Para Edgar, esos estilos fueron etapas de su creación, pero ahora son formas a las que apela en cualquier momento. “Cuando ejecuto una serie de obras similares, busco otros estímulos: leer, hablar, viajar..., y al fin derivo a otro lenguaje escultórico; trato de no repetirme”, confiesa Zúñiga.

Las columnas que hoy incluyen figuras humanas de resina son una síntesis de las columnas más los seres humanos que Zúñiga esculpía en sus inicios.

Todo artista tiene un amor secreto por algunas de sus obras. Edgar se acerca a una escultura expresionista de bronce: Después de la jornada . En ella, un hombre descansa reclinado; sus piernas y sus pies son enormes, y esto lo dota de una perspectiva monumental. “Creo que es mi obra más lograda en su estilo”, señala. Rodin otra vez: ruptura del equilibrio, y sin esfuerzo.

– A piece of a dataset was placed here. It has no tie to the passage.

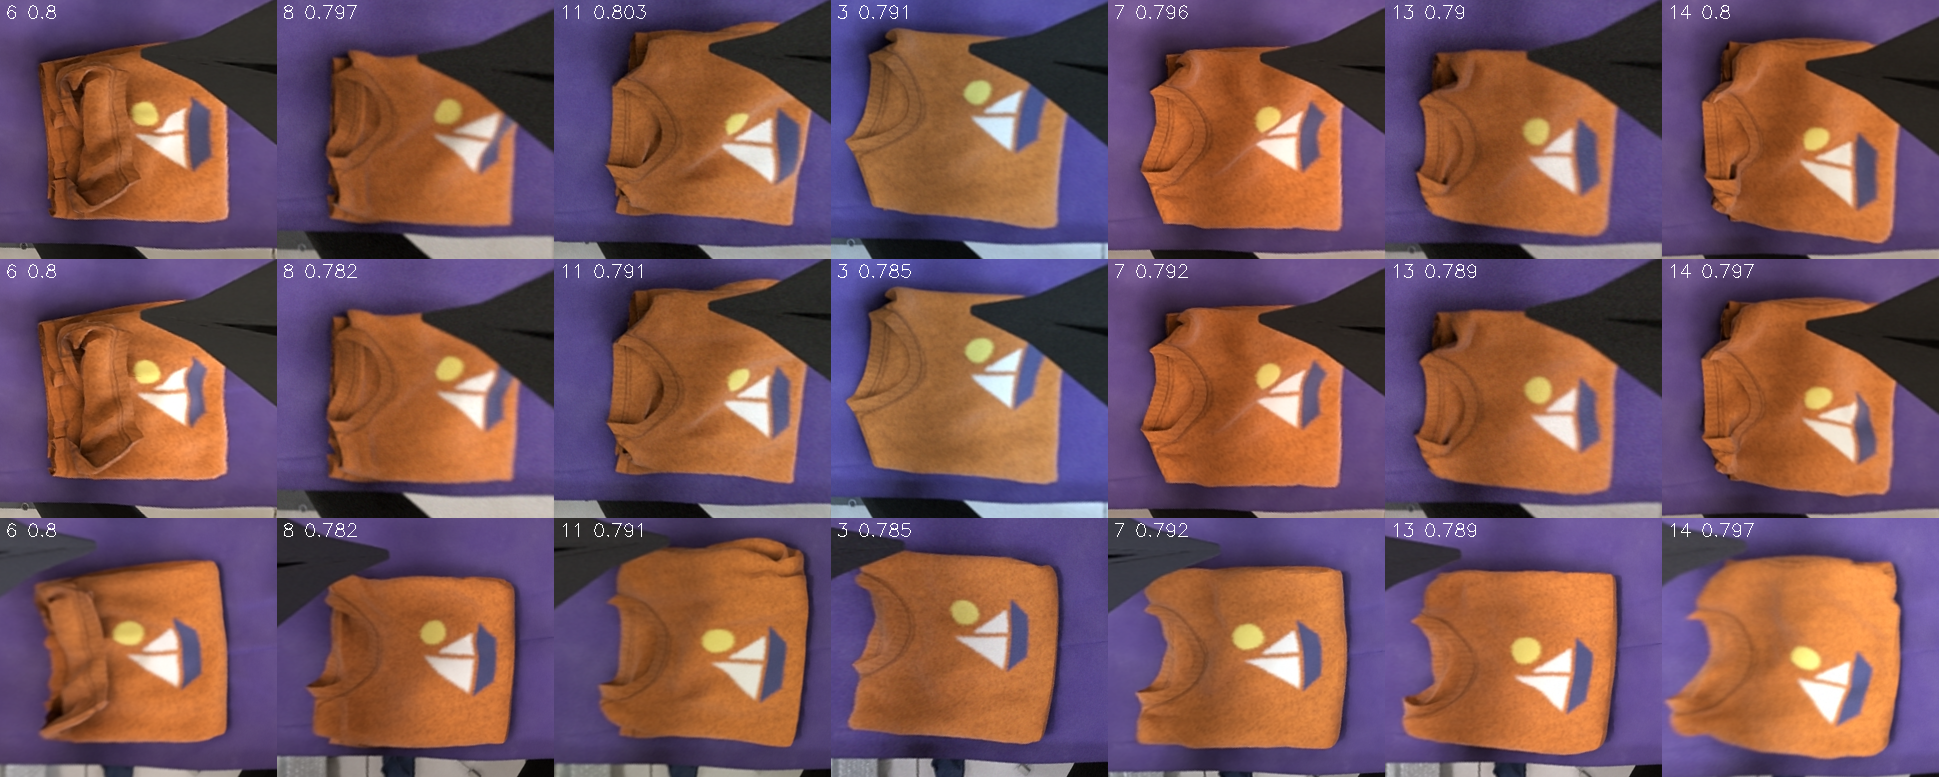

Edgar Zúñiga es el escultor costarricense vivo de más reconocimiento en el exterior por los premios que ha ganado, por la cantidad de exposiciones en las que ha intervenido y por el número de las ciudades donde se exponen sus obras.

Son 42 años de trabajo: el camino que Edgar Zúñiga ha seguido junto a la solidez de sus criaturas imaginarias Muchas de sus obras pasean quietamente por las calles y las plazas, y este gozo de mezclarse con la gente torna a Edgar en un juglar de la escultura.